Au-delà des circonstances exceptionnelles dans lesquelles sa carrière s'est brutalement arrêtée, si le présentateur de "Ca se discute" (1994-2009) a marqué l'histoire de la télé, il le doit surtout à un esprit créatif, une capacité d'adaptation et à un sens aiguisé de la formule. Le présentateur, également producteur de nombreux formats avec sa boîte Reservoir Prod créée en 1994, fourmille ainsi d'idées pour ses émissions - de l'ordre de l'éditorial comme de l'image - qui ont changé la télé de l'époque, au point que certaines de ses trouvailles subsistent encore dans le petit écran aujourd'hui.
Jean-Luc Delarue sur un plateau était notamment indissociable de son oreillette.

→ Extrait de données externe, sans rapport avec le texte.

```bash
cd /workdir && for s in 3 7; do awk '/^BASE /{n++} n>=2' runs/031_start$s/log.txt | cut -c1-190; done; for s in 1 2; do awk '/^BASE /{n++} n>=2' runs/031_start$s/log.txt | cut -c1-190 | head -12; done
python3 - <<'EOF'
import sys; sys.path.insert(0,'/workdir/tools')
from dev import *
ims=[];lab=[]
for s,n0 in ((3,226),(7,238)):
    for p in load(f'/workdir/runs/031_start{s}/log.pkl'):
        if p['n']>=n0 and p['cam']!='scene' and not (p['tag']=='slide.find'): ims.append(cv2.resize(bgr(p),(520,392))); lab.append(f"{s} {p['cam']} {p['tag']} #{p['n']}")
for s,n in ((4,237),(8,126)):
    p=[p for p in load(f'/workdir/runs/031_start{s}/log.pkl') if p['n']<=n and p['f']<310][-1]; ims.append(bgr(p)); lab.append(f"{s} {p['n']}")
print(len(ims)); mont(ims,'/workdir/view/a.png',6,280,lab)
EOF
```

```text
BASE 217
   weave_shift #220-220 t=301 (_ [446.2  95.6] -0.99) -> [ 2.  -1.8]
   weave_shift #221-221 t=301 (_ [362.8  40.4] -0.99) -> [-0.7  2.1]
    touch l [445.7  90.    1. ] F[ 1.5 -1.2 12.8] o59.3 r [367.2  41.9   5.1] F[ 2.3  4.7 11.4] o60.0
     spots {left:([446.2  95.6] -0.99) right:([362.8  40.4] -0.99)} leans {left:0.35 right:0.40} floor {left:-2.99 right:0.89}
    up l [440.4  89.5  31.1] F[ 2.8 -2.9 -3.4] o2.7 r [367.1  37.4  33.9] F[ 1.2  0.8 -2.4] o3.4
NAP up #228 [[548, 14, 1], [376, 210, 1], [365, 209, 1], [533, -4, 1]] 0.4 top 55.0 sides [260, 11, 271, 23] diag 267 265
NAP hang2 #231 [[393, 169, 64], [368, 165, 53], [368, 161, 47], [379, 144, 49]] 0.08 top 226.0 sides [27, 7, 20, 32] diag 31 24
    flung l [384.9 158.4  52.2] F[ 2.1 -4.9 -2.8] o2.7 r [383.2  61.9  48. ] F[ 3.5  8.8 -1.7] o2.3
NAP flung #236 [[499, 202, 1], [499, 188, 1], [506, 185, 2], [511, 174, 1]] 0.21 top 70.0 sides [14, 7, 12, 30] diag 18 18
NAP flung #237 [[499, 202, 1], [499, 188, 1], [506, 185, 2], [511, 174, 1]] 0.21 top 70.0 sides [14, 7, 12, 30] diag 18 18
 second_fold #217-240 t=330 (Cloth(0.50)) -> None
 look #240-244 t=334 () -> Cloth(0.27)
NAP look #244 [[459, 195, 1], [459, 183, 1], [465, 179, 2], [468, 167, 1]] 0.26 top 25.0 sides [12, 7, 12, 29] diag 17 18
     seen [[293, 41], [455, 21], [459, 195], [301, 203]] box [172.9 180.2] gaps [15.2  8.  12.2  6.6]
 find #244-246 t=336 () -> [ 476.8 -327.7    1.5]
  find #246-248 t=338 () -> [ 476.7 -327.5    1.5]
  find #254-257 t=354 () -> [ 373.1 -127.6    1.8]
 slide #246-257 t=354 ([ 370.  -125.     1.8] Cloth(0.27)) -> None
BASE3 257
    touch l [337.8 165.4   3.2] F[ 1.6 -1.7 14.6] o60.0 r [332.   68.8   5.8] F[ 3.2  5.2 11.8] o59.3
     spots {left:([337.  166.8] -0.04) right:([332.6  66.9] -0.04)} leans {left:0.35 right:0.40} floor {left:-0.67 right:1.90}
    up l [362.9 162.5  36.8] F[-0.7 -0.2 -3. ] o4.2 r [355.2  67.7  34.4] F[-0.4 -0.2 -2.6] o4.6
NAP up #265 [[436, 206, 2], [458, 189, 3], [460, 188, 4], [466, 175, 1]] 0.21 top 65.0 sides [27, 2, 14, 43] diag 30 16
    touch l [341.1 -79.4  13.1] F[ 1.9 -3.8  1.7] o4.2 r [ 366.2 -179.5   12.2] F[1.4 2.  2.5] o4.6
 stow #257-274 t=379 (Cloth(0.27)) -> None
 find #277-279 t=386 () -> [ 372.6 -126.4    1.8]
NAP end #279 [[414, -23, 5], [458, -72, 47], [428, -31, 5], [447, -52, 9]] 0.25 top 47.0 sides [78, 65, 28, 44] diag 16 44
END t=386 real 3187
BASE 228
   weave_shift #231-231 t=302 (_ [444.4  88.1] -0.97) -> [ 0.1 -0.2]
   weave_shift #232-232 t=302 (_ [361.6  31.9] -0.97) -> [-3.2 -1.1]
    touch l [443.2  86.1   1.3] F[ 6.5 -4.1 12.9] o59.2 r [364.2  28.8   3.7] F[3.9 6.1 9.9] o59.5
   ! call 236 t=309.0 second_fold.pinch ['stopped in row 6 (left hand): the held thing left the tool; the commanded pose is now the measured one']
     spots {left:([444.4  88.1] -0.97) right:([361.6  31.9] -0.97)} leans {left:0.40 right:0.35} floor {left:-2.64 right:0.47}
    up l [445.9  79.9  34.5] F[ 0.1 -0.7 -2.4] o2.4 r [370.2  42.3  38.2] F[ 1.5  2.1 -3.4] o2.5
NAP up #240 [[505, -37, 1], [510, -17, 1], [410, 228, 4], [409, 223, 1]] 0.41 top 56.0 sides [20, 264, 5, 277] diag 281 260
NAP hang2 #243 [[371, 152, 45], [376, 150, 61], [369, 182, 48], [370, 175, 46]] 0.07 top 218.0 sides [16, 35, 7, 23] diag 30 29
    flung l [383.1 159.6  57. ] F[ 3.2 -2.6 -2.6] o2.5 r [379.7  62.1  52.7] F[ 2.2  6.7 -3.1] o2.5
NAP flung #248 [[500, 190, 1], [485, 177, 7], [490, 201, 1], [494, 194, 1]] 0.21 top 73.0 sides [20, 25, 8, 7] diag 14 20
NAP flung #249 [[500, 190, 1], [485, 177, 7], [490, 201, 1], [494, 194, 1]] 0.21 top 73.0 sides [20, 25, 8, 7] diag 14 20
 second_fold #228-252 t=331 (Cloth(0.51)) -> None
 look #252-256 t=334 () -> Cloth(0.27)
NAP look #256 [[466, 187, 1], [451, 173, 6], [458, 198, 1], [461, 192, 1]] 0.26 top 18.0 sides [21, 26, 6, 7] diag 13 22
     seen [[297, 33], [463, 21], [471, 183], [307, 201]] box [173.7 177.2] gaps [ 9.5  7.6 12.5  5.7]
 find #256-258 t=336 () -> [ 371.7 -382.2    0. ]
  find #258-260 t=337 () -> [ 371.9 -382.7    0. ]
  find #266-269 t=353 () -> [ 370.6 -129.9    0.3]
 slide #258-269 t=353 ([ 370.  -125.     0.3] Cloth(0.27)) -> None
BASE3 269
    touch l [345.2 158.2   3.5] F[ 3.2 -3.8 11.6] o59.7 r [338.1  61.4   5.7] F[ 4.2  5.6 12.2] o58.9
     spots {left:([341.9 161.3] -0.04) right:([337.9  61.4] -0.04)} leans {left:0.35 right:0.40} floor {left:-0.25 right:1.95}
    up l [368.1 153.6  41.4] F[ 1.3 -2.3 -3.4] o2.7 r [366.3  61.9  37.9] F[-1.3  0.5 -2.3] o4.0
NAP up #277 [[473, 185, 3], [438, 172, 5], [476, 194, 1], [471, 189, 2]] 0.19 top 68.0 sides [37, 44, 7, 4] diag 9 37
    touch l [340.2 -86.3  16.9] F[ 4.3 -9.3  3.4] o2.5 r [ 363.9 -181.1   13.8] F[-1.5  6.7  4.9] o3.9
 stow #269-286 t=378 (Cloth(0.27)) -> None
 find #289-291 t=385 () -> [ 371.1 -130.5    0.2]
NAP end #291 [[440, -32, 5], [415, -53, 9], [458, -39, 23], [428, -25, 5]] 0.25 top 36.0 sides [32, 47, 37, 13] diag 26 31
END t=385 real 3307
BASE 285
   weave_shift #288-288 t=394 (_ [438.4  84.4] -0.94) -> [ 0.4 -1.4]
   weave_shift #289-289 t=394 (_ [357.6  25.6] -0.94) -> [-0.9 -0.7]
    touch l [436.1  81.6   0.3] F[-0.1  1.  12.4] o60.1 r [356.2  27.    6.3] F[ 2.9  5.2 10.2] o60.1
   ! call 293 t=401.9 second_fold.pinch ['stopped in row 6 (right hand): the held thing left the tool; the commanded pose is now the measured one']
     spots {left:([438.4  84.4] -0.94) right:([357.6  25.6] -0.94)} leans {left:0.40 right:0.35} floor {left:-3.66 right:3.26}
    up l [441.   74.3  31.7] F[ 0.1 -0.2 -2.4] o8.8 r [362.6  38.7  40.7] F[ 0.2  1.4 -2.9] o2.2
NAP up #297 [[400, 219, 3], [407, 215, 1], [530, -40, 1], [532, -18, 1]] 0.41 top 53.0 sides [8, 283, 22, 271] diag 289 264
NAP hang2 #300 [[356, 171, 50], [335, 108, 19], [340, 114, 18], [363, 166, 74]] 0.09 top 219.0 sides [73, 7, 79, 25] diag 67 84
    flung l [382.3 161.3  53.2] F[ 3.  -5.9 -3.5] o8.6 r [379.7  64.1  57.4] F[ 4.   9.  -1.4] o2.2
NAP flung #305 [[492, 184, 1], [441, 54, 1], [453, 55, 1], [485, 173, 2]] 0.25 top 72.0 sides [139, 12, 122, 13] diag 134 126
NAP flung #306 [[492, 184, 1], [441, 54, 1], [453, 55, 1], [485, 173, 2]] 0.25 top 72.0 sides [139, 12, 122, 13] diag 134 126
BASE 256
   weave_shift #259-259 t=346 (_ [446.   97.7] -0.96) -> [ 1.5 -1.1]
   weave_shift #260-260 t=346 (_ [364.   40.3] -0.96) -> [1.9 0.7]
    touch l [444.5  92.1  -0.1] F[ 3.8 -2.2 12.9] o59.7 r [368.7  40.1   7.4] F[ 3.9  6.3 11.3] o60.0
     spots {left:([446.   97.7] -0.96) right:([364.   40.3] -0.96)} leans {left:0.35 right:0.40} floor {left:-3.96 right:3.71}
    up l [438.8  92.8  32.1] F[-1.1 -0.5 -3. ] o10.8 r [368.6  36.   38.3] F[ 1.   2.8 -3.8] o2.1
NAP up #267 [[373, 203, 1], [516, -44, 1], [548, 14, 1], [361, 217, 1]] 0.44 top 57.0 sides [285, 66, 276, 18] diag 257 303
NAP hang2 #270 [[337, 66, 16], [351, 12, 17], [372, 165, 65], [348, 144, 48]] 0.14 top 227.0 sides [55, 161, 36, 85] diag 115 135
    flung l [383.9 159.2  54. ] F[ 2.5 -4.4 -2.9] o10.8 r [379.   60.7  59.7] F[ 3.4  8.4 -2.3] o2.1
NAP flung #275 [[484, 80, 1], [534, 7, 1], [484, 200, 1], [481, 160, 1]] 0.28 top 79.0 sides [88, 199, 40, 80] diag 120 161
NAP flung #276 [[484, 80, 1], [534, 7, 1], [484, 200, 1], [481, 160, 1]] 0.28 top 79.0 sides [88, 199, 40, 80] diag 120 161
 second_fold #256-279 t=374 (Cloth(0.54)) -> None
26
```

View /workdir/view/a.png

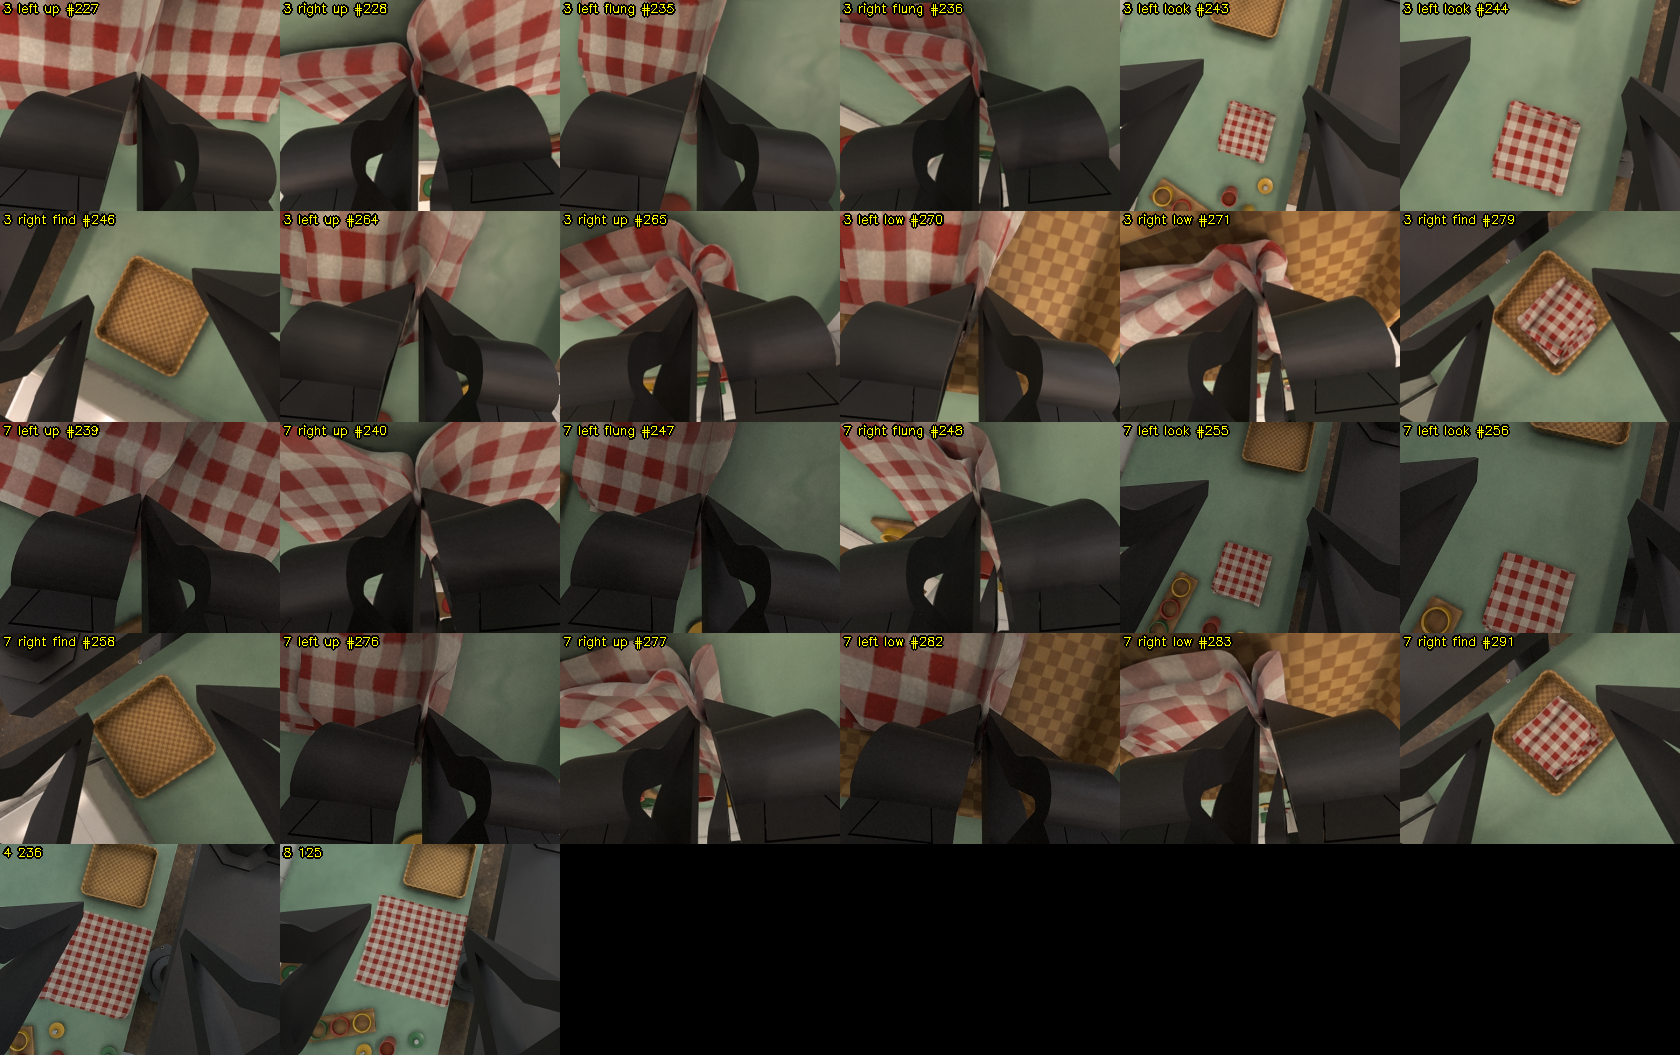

En juin 2004, rapportait "Libération" à l'époque, l'animateur a expliqué qu'il avait fait le choix de porter une oreillette visible sur le plateau de "Ca se discute" sur France 2 afin de signifier aux téléspectateurs qu'une émission est "un travail d'équipe qui ne repose pas seulement sur les épaules d'un animateur".
Dans l'émission culte, programmée le mercredi en deuxième partie de soirée, Stéphanie Guérin était celle qui murmurait à l'oreille de l'animateur. "Être son oreillette, c'était une espèce de graal", a-t-elle avancé ce mois-ci à "Télé Star". Je devenais la confidente, la psy, l'infirmière... Je le nourrissais d'anecdotes sur les invités et quand il a été en proie à ses addictions, je me suis chargée de l'alerter lorsqu'il transpirait ou que son débit devenait incompréhensible", a raconté celle qui anticipe aujourd'hui, dans le même rôle, les demandes de Faustine Bollaert.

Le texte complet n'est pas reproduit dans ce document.